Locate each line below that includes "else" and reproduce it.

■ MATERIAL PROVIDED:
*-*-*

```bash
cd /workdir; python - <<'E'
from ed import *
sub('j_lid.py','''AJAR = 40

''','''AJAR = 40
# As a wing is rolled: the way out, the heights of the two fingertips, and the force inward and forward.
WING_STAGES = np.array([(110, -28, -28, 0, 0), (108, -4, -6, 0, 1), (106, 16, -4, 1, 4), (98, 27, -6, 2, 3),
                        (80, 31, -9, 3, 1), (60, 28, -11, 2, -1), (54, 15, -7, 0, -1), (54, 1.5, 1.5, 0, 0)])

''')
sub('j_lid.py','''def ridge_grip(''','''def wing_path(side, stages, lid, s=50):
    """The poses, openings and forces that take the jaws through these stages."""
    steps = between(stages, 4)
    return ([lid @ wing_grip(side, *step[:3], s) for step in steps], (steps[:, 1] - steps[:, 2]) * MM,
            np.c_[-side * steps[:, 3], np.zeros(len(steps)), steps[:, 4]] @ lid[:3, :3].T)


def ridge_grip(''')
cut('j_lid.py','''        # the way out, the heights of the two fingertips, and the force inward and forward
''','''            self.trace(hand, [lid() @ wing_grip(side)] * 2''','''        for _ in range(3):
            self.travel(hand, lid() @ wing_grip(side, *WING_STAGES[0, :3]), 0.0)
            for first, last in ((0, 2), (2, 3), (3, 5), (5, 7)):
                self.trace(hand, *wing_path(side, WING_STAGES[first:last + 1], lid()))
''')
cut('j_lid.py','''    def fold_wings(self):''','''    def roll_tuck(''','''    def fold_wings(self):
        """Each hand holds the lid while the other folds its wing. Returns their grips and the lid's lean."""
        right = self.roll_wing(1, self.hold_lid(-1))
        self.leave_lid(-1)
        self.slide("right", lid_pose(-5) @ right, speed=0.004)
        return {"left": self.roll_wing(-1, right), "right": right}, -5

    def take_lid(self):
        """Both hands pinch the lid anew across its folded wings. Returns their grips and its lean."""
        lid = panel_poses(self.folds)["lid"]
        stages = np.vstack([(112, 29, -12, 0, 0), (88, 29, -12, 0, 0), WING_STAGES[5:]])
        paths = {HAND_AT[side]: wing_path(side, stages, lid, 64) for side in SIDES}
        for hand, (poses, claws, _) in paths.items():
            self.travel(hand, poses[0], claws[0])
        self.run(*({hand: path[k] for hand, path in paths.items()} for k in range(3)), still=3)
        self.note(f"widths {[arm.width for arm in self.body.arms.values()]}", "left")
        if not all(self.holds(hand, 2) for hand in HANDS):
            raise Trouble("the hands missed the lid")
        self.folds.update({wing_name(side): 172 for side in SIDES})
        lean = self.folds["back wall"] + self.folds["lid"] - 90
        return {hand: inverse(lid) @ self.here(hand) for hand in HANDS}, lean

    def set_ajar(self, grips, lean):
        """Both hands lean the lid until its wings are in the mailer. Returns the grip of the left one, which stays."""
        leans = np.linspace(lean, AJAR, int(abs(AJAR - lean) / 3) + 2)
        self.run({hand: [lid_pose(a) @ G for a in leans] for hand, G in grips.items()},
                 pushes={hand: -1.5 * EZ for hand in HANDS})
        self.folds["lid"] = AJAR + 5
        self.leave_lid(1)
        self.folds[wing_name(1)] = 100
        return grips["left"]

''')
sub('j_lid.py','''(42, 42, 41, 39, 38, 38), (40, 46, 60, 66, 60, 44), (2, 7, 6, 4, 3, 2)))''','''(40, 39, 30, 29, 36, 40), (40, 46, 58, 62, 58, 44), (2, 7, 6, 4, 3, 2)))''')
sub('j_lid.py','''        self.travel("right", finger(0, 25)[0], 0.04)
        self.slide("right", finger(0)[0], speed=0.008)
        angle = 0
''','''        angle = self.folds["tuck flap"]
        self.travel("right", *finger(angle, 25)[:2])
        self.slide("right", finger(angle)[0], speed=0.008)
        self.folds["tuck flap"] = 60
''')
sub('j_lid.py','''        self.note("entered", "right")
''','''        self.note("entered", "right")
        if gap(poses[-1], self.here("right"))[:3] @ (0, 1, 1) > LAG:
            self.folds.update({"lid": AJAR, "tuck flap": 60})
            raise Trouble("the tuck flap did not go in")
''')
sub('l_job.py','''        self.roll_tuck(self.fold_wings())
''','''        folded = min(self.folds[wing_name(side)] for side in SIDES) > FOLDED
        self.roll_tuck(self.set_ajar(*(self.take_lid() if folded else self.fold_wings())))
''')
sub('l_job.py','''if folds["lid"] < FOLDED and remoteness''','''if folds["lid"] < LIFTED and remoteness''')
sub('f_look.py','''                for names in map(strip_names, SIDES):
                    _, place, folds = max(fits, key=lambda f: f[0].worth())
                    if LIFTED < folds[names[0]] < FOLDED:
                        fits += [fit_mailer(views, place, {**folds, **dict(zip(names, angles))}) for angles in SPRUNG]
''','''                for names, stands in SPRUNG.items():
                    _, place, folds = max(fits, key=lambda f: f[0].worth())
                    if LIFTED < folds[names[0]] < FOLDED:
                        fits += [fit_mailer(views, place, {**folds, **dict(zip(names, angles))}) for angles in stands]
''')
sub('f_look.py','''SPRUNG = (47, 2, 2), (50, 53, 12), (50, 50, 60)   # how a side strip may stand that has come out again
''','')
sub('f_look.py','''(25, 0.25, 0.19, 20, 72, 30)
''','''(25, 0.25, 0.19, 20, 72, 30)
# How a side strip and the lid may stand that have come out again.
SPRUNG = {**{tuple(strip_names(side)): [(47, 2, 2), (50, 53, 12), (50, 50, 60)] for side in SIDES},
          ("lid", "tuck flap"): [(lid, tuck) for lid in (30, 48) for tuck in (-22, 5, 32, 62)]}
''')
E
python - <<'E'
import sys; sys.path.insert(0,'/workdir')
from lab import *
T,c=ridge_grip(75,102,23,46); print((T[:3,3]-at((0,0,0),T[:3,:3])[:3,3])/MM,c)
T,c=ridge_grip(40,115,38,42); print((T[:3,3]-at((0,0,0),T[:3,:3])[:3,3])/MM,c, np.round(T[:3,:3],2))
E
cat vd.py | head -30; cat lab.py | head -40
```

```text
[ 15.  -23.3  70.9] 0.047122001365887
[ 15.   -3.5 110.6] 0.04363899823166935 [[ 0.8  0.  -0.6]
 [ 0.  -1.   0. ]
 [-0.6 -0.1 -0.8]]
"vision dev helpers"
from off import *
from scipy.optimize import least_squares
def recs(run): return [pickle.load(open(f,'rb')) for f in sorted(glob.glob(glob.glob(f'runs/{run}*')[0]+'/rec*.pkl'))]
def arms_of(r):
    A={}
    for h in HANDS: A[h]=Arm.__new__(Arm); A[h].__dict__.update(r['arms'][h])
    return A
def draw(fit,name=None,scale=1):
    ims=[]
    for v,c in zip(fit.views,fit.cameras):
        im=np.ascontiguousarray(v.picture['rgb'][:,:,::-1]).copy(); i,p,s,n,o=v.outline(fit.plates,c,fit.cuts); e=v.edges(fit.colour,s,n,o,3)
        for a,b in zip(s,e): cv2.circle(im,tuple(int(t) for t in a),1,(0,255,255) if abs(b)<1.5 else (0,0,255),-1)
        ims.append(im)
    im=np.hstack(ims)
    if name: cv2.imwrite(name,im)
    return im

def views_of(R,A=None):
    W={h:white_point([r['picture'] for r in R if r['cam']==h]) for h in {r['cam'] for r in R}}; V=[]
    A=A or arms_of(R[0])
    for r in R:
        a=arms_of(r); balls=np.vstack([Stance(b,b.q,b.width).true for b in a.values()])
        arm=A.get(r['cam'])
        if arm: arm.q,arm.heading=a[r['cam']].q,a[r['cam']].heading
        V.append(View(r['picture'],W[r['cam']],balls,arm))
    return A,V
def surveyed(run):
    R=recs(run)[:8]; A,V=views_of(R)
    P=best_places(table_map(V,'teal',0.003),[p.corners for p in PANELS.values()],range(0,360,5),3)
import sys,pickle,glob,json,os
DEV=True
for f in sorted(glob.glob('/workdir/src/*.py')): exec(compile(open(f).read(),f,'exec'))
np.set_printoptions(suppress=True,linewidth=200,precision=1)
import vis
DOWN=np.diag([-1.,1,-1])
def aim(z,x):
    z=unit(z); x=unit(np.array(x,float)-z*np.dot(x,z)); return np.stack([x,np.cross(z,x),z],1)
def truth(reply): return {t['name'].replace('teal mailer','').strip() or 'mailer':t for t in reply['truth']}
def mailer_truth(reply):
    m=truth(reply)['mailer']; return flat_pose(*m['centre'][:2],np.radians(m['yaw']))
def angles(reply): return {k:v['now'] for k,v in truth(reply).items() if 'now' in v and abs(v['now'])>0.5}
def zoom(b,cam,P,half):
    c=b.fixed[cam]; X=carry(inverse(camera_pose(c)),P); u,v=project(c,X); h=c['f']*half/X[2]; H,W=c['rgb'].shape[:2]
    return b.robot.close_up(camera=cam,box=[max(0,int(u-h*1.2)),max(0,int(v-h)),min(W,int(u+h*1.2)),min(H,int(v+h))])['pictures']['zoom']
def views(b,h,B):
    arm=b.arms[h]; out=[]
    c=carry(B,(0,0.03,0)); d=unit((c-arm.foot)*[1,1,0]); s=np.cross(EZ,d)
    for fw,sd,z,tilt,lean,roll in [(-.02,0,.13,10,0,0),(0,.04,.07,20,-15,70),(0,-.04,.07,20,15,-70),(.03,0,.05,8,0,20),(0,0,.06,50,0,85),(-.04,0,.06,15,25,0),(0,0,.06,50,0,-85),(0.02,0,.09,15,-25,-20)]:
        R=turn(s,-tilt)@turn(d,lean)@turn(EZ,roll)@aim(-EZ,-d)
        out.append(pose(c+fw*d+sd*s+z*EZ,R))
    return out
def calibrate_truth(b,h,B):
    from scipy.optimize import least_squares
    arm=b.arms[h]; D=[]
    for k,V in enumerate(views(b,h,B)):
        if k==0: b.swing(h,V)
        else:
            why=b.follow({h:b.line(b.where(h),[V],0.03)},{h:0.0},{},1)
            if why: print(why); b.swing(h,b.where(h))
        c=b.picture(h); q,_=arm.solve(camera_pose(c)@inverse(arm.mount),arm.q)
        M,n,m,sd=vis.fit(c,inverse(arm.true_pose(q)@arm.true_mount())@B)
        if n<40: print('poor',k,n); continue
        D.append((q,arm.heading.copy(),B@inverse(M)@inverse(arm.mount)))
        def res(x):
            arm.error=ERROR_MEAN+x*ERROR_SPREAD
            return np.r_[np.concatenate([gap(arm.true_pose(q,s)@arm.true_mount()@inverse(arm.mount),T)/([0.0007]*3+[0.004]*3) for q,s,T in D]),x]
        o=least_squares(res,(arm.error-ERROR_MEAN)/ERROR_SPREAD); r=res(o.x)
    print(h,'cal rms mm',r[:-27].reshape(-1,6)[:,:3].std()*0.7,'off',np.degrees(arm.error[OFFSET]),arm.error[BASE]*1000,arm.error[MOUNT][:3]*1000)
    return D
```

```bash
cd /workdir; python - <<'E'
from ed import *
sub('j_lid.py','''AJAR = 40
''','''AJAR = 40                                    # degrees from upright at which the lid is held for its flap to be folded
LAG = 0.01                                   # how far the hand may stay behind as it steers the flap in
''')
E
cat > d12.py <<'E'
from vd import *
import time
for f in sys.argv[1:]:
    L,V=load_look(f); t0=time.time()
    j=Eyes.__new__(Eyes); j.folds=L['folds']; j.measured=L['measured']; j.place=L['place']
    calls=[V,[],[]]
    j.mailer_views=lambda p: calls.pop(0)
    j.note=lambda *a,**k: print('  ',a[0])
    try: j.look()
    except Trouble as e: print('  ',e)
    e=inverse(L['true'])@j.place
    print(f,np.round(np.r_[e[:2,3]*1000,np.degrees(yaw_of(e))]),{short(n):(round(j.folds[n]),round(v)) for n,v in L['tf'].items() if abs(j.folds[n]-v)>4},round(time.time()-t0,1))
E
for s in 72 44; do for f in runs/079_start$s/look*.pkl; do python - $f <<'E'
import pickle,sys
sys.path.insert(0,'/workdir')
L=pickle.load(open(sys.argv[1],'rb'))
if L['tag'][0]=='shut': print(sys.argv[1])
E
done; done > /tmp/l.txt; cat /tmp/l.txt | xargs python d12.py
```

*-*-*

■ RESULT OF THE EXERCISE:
        self.roll_tuck(self.set_ajar(*(self.take_lid() if folded else self.fold_wings())))
        for a,b in zip(s,e): cv2.circle(im,tuple(int(t) for t in a),1,(0,255,255) if abs(b)<1.5 else (0,0,255),-1)
        else:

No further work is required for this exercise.